Sorry about this technical question. Why tau is also reduced? Tau was reduced as well, right? CFS tau. After the deaths of the neurons taus are leaked, so with the elevation of tau deaths of neurons are occurring. Other than this neuron [ narrow ] cell death, biomarkers showing the neuronal cell death are being analyzed and we like to combine such data for revaluation. The reduction of the tau is then the indicator of neuroprotective.

U
Unknown Executive

Any other questions? Next question please.

F
Fumiyoshi Sakai
analyst

Sakai from Crédit Suisse. In the interests of time, I have only 1 question, a very simple question. Last week I received presentation from Mr. Tsuno and there was a mention of a subgroup analysis ApoE4 negative/positive sub-analysis, that table was included. And MMRM was discussed today and it sounded as though sub-analysis is more or less finished.
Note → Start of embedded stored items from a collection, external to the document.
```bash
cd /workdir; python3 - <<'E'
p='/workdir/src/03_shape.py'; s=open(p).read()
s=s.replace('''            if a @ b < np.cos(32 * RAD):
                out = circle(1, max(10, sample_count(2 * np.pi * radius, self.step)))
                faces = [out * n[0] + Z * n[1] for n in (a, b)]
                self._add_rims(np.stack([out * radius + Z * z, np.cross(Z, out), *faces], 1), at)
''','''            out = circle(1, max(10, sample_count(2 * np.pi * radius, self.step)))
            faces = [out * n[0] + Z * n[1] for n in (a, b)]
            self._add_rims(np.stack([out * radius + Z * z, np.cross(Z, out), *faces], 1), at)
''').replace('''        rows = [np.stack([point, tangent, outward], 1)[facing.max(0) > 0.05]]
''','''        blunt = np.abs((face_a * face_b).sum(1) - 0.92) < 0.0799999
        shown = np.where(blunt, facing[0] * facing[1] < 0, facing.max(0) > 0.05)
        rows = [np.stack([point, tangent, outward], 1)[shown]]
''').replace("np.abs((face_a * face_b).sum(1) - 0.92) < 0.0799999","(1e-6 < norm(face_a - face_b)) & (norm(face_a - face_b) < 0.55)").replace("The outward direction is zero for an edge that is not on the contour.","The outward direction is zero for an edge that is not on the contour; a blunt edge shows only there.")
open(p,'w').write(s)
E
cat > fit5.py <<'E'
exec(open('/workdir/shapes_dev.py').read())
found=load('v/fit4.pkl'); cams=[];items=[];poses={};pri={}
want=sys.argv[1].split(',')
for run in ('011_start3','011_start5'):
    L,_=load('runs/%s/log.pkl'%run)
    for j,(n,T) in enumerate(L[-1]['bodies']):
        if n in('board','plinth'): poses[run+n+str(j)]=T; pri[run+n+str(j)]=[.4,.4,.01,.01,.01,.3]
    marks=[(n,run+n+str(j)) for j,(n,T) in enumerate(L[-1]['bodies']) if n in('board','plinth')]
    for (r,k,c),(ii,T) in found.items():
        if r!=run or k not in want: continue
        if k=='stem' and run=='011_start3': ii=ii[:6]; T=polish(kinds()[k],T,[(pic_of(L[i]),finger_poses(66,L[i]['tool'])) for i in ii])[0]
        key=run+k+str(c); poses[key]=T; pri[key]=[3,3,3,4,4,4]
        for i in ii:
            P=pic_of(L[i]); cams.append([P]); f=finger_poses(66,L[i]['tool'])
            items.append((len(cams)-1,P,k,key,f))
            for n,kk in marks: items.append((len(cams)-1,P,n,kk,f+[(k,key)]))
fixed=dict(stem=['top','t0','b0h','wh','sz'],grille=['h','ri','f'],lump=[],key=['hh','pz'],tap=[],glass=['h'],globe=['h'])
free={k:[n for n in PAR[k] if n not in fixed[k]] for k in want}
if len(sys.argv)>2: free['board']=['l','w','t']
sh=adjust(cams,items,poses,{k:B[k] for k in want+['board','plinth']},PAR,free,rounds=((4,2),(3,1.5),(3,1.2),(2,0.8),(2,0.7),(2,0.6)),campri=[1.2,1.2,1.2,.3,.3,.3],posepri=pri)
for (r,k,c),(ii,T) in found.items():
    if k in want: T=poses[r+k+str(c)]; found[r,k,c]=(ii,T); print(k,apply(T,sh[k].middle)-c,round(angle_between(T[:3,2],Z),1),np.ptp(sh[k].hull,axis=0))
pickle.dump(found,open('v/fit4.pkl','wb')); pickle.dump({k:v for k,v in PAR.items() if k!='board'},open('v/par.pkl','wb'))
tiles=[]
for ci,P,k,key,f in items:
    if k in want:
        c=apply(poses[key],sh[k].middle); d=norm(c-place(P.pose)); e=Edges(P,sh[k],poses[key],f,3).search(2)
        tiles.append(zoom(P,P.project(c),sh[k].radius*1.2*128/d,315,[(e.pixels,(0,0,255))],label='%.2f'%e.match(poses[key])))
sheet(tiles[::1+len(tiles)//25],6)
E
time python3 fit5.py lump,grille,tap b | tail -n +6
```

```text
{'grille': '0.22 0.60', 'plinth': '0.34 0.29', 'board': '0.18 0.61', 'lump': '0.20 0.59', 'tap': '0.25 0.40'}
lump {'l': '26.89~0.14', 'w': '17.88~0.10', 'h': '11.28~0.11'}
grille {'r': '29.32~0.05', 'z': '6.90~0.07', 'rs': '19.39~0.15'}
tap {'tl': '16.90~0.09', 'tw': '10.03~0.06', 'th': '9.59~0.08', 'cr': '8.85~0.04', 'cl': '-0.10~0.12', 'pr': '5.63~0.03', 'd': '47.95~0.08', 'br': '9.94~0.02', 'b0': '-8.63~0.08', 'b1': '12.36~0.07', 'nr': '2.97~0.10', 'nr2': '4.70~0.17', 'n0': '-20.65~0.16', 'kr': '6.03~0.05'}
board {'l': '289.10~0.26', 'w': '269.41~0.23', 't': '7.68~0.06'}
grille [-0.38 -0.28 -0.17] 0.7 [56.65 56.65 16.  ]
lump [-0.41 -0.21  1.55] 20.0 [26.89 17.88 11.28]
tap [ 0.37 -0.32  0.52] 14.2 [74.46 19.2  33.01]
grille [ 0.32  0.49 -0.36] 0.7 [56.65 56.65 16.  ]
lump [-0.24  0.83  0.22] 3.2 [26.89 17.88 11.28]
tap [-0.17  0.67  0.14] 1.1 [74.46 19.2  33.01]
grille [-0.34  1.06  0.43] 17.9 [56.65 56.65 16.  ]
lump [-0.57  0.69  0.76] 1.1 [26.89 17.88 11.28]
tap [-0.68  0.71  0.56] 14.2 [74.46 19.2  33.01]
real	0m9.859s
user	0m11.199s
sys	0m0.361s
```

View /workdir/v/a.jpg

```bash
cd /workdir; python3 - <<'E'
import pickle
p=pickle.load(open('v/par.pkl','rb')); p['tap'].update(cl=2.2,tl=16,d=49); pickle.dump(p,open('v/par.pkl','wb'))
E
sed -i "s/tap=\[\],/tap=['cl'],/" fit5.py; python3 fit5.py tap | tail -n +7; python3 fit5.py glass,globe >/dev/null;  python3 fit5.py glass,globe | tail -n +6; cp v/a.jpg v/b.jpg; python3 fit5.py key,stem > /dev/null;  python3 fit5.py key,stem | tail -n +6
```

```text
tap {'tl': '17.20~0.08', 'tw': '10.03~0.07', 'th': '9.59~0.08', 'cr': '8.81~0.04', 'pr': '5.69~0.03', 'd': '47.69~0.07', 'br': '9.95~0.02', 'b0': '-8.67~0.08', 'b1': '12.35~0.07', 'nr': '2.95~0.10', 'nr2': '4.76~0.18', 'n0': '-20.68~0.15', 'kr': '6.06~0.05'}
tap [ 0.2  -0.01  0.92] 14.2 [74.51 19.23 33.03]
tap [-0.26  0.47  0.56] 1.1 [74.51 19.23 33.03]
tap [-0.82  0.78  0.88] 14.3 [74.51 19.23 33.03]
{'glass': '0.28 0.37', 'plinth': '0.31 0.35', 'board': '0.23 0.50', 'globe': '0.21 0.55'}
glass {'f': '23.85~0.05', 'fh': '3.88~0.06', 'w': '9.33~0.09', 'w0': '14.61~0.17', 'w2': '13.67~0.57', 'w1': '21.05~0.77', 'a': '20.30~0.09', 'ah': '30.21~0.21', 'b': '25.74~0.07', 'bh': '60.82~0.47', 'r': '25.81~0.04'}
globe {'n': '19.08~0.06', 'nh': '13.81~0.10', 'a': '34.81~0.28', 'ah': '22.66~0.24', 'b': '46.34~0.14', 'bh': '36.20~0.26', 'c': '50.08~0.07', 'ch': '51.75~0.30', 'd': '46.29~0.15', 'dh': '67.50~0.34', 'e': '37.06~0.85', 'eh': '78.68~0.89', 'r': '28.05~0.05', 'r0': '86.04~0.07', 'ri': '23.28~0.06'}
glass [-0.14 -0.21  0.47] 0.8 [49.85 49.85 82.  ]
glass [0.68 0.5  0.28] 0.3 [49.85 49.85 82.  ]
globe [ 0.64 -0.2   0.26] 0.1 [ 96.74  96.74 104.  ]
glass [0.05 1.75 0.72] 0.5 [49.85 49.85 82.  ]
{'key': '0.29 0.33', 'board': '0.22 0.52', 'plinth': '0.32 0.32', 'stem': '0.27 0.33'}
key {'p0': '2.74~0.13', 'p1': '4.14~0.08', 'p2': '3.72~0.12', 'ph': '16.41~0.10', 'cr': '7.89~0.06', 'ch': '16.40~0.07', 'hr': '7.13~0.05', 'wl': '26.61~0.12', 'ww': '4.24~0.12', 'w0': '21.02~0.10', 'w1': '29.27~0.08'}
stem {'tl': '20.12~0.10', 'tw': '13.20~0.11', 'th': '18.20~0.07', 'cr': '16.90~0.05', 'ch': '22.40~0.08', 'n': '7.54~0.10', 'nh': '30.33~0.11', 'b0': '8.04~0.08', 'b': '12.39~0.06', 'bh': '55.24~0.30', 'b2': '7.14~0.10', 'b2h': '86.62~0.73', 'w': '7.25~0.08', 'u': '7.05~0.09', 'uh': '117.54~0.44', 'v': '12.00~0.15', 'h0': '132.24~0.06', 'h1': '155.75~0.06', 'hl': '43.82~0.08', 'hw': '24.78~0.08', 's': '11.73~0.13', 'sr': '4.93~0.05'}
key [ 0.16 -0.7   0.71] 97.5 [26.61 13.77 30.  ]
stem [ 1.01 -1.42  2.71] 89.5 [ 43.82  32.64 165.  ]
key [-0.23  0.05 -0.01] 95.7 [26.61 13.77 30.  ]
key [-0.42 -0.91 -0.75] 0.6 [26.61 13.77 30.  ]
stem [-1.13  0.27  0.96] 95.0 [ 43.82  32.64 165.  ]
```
So what data will come out of sub-analysis going forward? Or are you suggesting that sub-analysis is finished? Is there any information that you can share with us?

U
Unknown Executive

I think so those are explained enough already. We are conducting the subgroup analysis right now. It's ongoing. We are looking forward to sharing those information soon at the right occasion and let us do the work. And again we look forward to sharing those information, but today I believe what Tsuno San really wanted to convey and I think he clearly conveyed is the robustness of the overall data that we presented last week in AAIC. We are very confident about the robustness of the data we presented last week.

F
Fumiyoshi Sakai
analyst

So I look forward to the publication of those data in the future.

U
Unknown Executive

Thank you very much. We went beyond time frankly. With this we would like to conclude financial results presentation session from the first quarter of fiscal 2018 of Eisai Co., Ltd. Thank you very much for coming today.